Эсав - Шалев Меир. Страница 37
ГЛАВА 26
Нам с Яковом исполнилось по семь лет, когда тия Дудуч пришла в поселок. Ее муж и ребенок погибли, а сама она была изнасилована, изувечена, потеряла один глаз и была так потрясена пережитыми страданиями, что утратила речь. Шимона, оставшегося в живых младенца, искалеченный и исковерканный обрубок своей семьи, она несла на руках, чтобы скрыть его тельцем ужасное увечье, нанесенное ей самой. Позади она оставила навсегда разрушенную сыроварню, четыре расколотых куклы матрешки, обезумевшую мать, которая не переставая стонала: «Мы Абарбанели…» — и две свежие могилы: своего мужа Лиягу и своего первенца Бхора Ихезкиеля.
Когда мы покинули Иерусалим, мать оставила свою сыроварню невестке, и Дудуч внезапно обнаружила себя в окружении целой армии загадочных тазов, бурдюков и бидонов, ни с одним из которых не умела управляться и каждый из которых напоминал ей любимую невестку. Она еще всхлипывала, когда во дворе появилась незнакомая молодая женщина с прелестным лицом в обрамлении строгого платка православной монахини. Та подошла к Дудуч так свободно, будто знала ее всю жизнь, и жестом позвала за собой.

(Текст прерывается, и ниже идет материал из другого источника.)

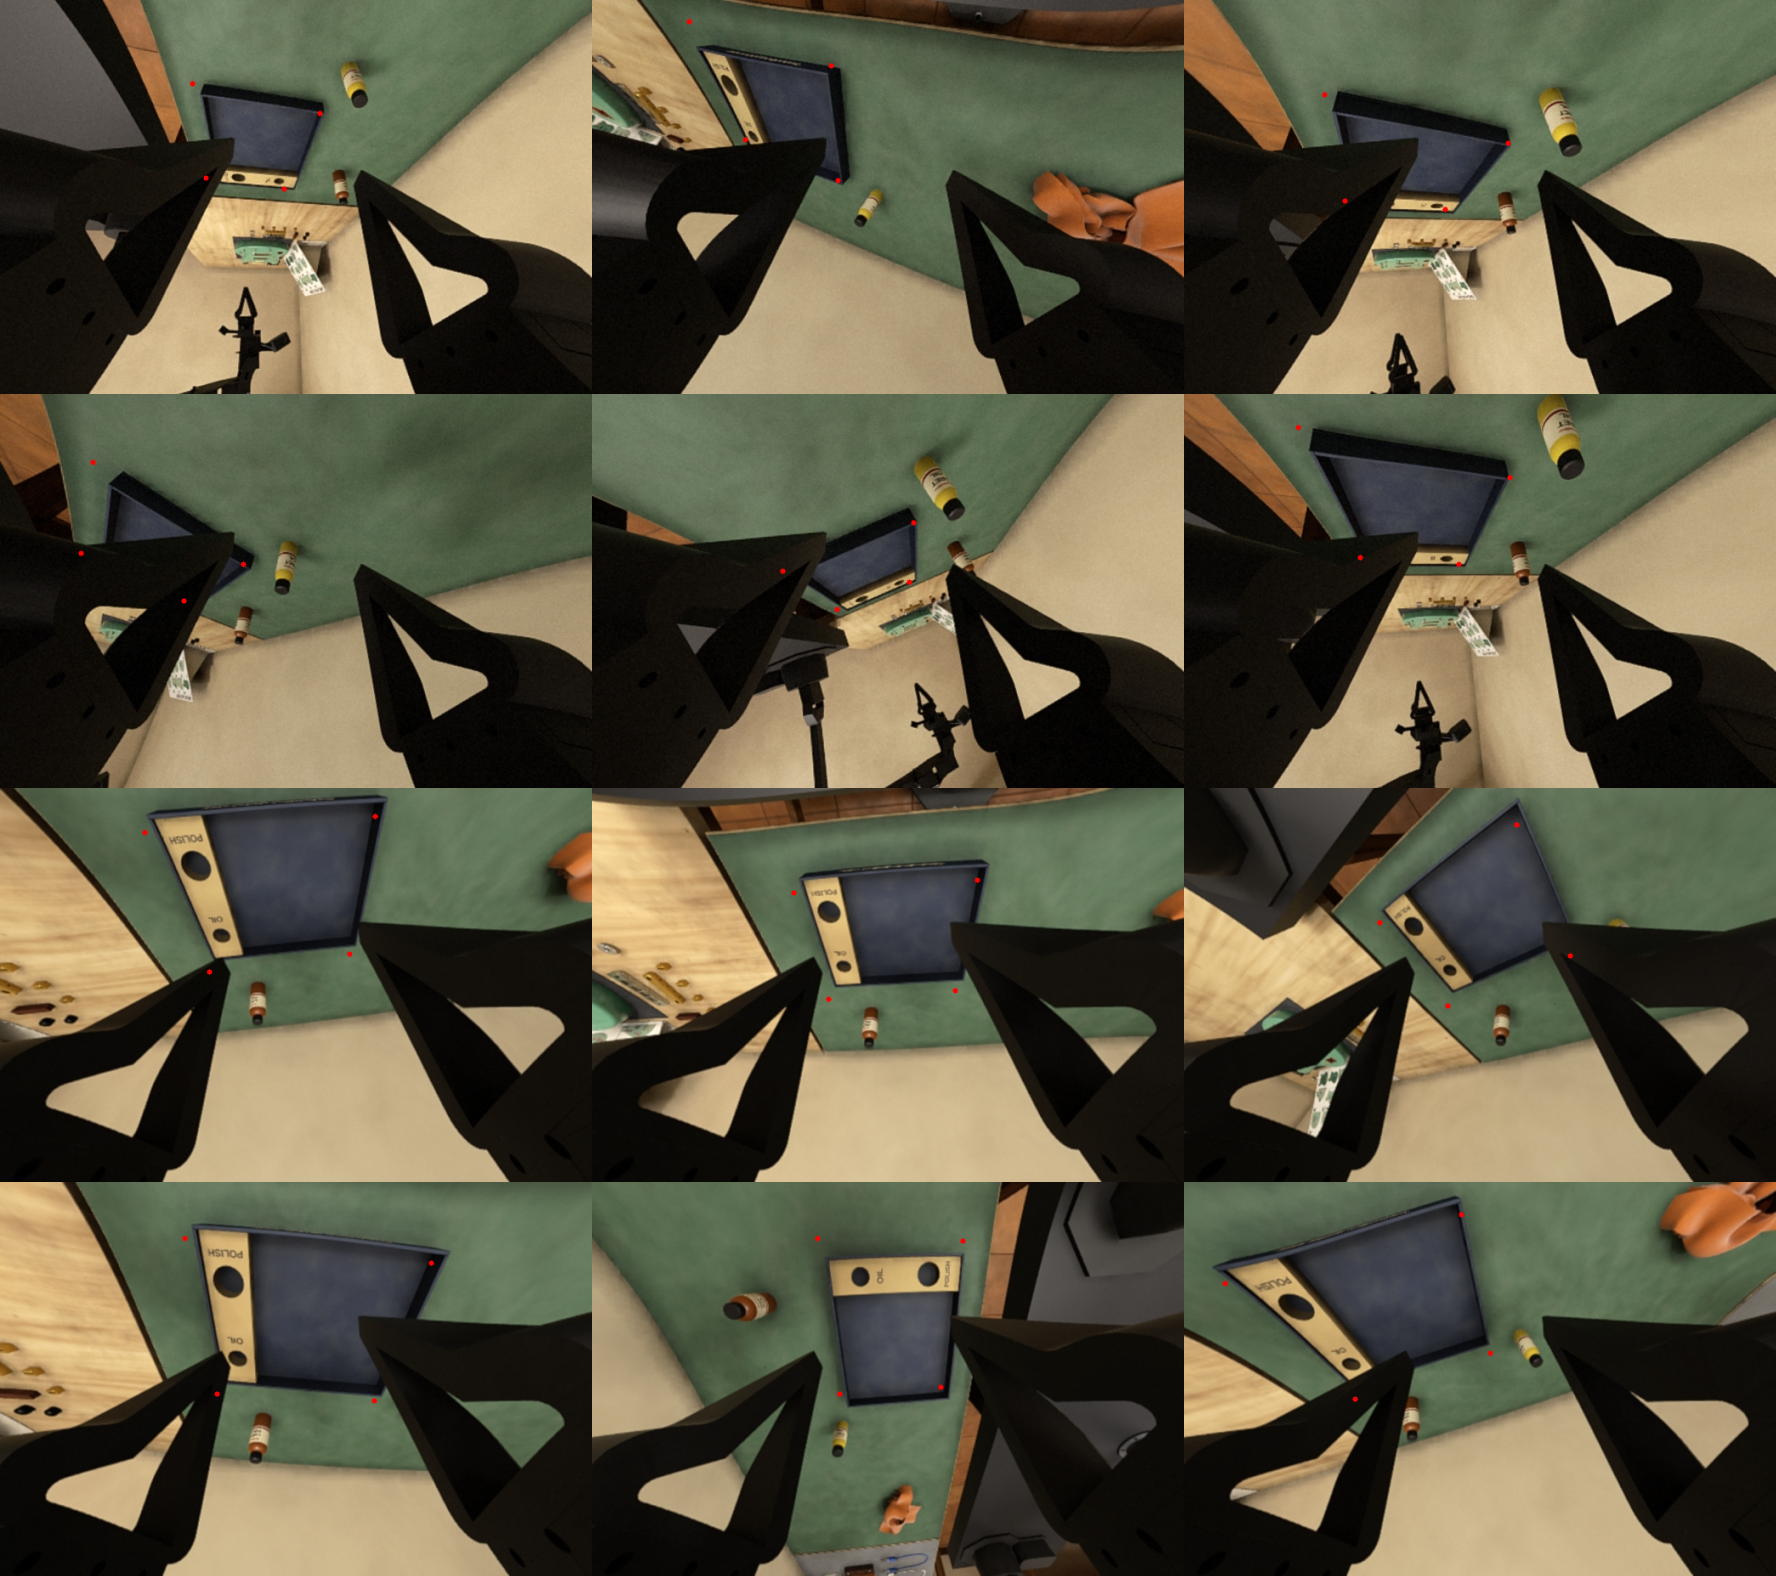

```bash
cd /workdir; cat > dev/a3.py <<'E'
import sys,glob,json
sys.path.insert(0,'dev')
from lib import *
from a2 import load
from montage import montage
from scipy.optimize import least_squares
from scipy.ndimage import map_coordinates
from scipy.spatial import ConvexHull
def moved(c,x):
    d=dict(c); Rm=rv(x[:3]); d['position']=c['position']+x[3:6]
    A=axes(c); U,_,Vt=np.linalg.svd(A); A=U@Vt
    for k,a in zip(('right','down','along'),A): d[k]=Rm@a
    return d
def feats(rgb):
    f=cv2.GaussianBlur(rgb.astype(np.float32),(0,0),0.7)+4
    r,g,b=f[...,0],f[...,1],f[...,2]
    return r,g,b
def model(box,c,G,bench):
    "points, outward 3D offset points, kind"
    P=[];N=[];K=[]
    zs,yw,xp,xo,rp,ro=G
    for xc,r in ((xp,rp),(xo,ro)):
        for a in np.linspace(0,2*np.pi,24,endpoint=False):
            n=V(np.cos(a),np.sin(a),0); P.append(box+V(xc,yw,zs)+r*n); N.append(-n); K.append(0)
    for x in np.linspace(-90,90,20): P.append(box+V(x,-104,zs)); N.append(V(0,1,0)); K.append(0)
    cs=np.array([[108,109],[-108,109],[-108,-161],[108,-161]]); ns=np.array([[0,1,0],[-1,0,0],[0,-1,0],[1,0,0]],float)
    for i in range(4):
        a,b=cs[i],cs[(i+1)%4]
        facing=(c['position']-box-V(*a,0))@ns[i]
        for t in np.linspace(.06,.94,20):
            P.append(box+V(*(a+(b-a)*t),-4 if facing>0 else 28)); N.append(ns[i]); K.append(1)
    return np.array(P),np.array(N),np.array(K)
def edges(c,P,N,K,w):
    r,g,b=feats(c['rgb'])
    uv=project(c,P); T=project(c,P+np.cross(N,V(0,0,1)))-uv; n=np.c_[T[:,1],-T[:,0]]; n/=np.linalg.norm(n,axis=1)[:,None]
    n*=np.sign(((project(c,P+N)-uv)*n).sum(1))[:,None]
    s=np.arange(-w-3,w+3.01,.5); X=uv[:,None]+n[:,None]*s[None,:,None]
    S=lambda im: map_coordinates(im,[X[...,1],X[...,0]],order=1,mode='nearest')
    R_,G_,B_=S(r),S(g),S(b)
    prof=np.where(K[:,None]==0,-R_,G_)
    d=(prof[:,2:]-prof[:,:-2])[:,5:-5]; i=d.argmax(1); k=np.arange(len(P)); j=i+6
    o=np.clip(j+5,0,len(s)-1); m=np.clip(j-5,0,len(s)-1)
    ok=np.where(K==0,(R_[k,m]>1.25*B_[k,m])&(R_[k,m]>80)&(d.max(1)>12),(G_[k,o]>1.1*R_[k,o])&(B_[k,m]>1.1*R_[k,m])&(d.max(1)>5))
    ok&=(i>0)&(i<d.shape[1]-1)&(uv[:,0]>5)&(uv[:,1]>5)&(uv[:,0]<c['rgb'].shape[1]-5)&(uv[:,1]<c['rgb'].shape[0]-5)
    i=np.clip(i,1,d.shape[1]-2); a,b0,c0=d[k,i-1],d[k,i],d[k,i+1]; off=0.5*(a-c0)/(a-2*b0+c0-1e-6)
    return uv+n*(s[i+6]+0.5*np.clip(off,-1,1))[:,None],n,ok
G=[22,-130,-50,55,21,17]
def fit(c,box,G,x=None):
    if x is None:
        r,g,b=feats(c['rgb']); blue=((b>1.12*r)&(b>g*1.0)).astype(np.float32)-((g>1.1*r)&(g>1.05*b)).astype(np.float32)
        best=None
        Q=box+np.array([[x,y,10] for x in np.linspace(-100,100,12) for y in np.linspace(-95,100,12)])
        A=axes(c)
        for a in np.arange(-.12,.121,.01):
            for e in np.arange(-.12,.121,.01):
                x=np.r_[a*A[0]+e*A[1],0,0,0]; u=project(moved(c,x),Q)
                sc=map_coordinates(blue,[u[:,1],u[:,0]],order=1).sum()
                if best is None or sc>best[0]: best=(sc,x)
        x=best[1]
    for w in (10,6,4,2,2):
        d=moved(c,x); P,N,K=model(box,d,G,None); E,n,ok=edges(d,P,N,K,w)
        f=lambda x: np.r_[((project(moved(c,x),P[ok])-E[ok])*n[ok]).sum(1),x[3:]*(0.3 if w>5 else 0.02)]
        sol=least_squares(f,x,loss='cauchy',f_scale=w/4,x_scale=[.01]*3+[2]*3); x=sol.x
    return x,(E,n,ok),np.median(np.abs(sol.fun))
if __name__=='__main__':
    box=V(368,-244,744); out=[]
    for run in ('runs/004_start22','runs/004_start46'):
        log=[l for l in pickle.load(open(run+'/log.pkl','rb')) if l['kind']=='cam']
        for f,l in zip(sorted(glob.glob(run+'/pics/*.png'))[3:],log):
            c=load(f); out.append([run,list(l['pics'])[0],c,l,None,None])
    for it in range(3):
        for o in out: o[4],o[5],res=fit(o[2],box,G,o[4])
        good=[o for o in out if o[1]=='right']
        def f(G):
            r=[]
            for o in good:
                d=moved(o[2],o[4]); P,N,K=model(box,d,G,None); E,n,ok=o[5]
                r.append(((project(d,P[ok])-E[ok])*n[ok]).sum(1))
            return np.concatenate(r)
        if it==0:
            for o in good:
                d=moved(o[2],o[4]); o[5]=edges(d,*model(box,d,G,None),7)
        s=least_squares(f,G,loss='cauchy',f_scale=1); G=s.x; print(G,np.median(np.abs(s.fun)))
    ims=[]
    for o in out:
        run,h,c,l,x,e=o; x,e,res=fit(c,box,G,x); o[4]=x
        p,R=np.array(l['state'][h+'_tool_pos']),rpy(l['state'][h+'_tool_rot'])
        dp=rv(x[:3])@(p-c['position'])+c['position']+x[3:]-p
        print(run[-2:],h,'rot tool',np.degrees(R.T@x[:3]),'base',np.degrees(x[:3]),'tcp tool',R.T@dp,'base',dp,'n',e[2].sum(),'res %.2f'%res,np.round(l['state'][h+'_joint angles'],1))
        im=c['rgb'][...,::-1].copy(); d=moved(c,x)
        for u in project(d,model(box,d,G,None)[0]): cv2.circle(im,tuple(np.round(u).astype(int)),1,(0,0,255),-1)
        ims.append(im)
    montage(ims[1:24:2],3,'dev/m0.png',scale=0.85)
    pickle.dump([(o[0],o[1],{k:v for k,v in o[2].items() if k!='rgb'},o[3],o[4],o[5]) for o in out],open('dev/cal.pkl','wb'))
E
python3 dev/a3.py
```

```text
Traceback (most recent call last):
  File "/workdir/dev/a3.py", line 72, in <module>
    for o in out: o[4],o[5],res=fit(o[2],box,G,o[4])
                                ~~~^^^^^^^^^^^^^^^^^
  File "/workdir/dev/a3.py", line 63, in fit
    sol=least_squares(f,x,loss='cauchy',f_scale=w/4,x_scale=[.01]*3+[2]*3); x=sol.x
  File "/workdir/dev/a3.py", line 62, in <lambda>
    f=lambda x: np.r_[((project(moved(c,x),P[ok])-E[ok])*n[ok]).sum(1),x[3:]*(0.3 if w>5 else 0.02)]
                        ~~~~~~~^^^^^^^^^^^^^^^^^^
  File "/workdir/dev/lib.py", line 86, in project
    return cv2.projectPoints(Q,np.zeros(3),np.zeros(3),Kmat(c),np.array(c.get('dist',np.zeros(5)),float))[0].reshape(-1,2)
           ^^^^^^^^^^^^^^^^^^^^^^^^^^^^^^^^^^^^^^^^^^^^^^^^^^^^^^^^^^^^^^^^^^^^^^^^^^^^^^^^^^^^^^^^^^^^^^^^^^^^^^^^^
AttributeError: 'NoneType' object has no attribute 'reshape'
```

Мой дядя Лиягу был чудовищный и злобный ревнивец, и его ревнивая подозрительность, эта низколобая сестра любви и коллекционерства, заразила также свою жертву. Дудуч согласилась пойти с монахиней только после того, как та приподняла свое длинное одеяние и доказала, что она — не переодетый ухажер. В церкви Марии Магдалины их уже ждала другая монахиня — старуха, говорившая басом и шагавшая наклонясь и с усилием, будто паломник против встречного ветра, — которая дала ей точные инструкции для приготовления каждого из видов йогурта и сыра, прославивших унаследованную ею сыроварню.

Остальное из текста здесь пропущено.